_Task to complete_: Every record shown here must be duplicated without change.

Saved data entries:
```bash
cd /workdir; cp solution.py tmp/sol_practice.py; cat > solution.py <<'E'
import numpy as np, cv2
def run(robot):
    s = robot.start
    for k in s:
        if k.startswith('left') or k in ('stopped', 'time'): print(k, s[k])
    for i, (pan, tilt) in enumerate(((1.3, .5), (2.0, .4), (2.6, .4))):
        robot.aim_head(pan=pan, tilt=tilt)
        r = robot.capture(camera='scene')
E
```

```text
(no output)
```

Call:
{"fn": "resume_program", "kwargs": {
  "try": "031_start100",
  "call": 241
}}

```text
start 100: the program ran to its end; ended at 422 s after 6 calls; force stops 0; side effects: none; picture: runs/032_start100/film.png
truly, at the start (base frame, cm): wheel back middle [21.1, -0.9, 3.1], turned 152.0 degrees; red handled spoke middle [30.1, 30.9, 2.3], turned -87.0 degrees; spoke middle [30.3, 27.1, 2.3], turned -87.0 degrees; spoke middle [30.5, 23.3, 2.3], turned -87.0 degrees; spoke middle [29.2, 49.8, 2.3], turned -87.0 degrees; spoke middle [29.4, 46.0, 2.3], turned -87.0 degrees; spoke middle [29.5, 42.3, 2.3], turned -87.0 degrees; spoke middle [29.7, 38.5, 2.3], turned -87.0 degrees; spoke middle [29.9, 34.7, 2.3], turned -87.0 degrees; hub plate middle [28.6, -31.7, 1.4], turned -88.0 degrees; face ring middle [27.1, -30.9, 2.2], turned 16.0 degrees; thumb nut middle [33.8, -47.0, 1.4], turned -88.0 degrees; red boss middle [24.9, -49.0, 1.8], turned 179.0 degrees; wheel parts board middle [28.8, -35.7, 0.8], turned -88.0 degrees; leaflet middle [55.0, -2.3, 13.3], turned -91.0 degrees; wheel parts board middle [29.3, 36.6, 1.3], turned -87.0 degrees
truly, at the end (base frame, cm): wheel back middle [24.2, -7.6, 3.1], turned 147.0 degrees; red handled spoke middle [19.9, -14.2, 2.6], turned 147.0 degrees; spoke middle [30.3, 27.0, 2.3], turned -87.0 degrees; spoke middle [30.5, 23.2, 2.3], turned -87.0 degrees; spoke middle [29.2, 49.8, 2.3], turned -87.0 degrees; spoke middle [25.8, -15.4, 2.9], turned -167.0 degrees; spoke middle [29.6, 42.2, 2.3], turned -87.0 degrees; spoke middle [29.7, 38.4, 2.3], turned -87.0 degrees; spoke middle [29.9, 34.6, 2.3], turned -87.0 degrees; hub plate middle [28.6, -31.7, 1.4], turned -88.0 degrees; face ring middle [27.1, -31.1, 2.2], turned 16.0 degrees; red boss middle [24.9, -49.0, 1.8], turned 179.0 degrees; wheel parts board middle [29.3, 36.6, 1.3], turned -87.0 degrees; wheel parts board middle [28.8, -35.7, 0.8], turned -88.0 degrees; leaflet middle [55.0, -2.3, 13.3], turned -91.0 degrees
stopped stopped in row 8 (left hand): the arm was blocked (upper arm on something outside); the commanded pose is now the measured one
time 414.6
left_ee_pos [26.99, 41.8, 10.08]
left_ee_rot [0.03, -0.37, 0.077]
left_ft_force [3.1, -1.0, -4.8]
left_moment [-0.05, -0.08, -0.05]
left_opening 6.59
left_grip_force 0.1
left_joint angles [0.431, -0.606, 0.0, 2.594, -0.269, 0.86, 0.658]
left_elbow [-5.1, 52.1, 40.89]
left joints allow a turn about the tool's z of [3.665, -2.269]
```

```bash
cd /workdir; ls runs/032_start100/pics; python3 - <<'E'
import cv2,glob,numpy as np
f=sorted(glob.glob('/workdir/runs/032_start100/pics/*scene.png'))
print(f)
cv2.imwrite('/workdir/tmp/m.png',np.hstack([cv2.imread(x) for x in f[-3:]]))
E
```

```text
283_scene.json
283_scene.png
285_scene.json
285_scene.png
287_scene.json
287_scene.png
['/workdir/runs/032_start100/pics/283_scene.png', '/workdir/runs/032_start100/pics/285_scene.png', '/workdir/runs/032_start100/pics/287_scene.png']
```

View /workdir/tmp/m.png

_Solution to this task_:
```bash
cd /workdir; cp solution.py tmp/sol_practice.py; cat > solution.py <<'E'
import numpy as np, cv2
def run(robot):
    s = robot.start
    for k in s:
        if k.startswith('left') or k in ('stopped', 'time'): print(k, s[k])
    for i, (pan, tilt) in enumerate(((1.3, .5), (2.0, .4), (2.6, .4))):
        robot.aim_head(pan=pan, tilt=tilt)
        r = robot.capture(camera='scene')
E
```

```text
(no output)
```

Call:
{"fn": "resume_program", "kwargs": {
  "try": "031_start100",
  "call": 241
}}

```text
start 100: the program ran to its end; ended at 422 s after 6 calls; force stops 0; side effects: none; picture: runs/032_start100/film.png
truly, at the start (base frame, cm): wheel back middle [21.1, -0.9, 3.1], turned 152.0 degrees; red handled spoke middle [30.1, 30.9, 2.3], turned -87.0 degrees; spoke middle [30.3, 27.1, 2.3], turned -87.0 degrees; spoke middle [30.5, 23.3, 2.3], turned -87.0 degrees; spoke middle [29.2, 49.8, 2.3], turned -87.0 degrees; spoke middle [29.4, 46.0, 2.3], turned -87.0 degrees; spoke middle [29.5, 42.3, 2.3], turned -87.0 degrees; spoke middle [29.7, 38.5, 2.3], turned -87.0 degrees; spoke middle [29.9, 34.7, 2.3], turned -87.0 degrees; hub plate middle [28.6, -31.7, 1.4], turned -88.0 degrees; face ring middle [27.1, -30.9, 2.2], turned 16.0 degrees; thumb nut middle [33.8, -47.0, 1.4], turned -88.0 degrees; red boss middle [24.9, -49.0, 1.8], turned 179.0 degrees; wheel parts board middle [28.8, -35.7, 0.8], turned -88.0 degrees; leaflet middle [55.0, -2.3, 13.3], turned -91.0 degrees; wheel parts board middle [29.3, 36.6, 1.3], turned -87.0 degrees
truly, at the end (base frame, cm): wheel back middle [24.2, -7.6, 3.1], turned 147.0 degrees; red handled spoke middle [19.9, -14.2, 2.6], turned 147.0 degrees; spoke middle [30.3, 27.0, 2.3], turned -87.0 degrees; spoke middle [30.5, 23.2, 2.3], turned -87.0 degrees; spoke middle [29.2, 49.8, 2.3], turned -87.0 degrees; spoke middle [25.8, -15.4, 2.9], turned -167.0 degrees; spoke middle [29.6, 42.2, 2.3], turned -87.0 degrees; spoke middle [29.7, 38.4, 2.3], turned -87.0 degrees; spoke middle [29.9, 34.6, 2.3], turned -87.0 degrees; hub plate middle [28.6, -31.7, 1.4], turned -88.0 degrees; face ring middle [27.1, -31.1, 2.2], turned 16.0 degrees; red boss middle [24.9, -49.0, 1.8], turned 179.0 degrees; wheel parts board middle [29.3, 36.6, 1.3], turned -87.0 degrees; wheel parts board middle [28.8, -35.7, 0.8], turned -88.0 degrees; leaflet middle [55.0, -2.3, 13.3], turned -91.0 degrees
stopped stopped in row 8 (left hand): the arm was blocked (upper arm on something outside); the commanded pose is now the measured one
time 414.6
left_ee_pos [26.99, 41.8, 10.08]
left_ee_rot [0.03, -0.37, 0.077]
left_ft_force [3.1, -1.0, -4.8]
left_moment [-0.05, -0.08, -0.05]
left_opening 6.59
left_grip_force 0.1
left_joint angles [0.431, -0.606, 0.0, 2.594, -0.269, 0.86, 0.658]
left_elbow [-5.1, 52.1, 40.89]
left joints allow a turn about the tool's z of [3.665, -2.269]
```

```bash
cd /workdir; ls runs/032_start100/pics; python3 - <<'E'
import cv2,glob,numpy as np
f=sorted(glob.glob('/workdir/runs/032_start100/pics/*scene.png'))
print(f)
cv2.imwrite('/workdir/tmp/m.png',np.hstack([cv2.imread(x) for x in f[-3:]]))
E
```

```text
283_scene.json
283_scene.png
285_scene.json
285_scene.png
287_scene.json
287_scene.png
['/workdir/runs/032_start100/pics/283_scene.png', '/workdir/runs/032_start100/pics/285_scene.png', '/workdir/runs/032_start100/pics/287_scene.png']
```

View /workdir/tmp/m.png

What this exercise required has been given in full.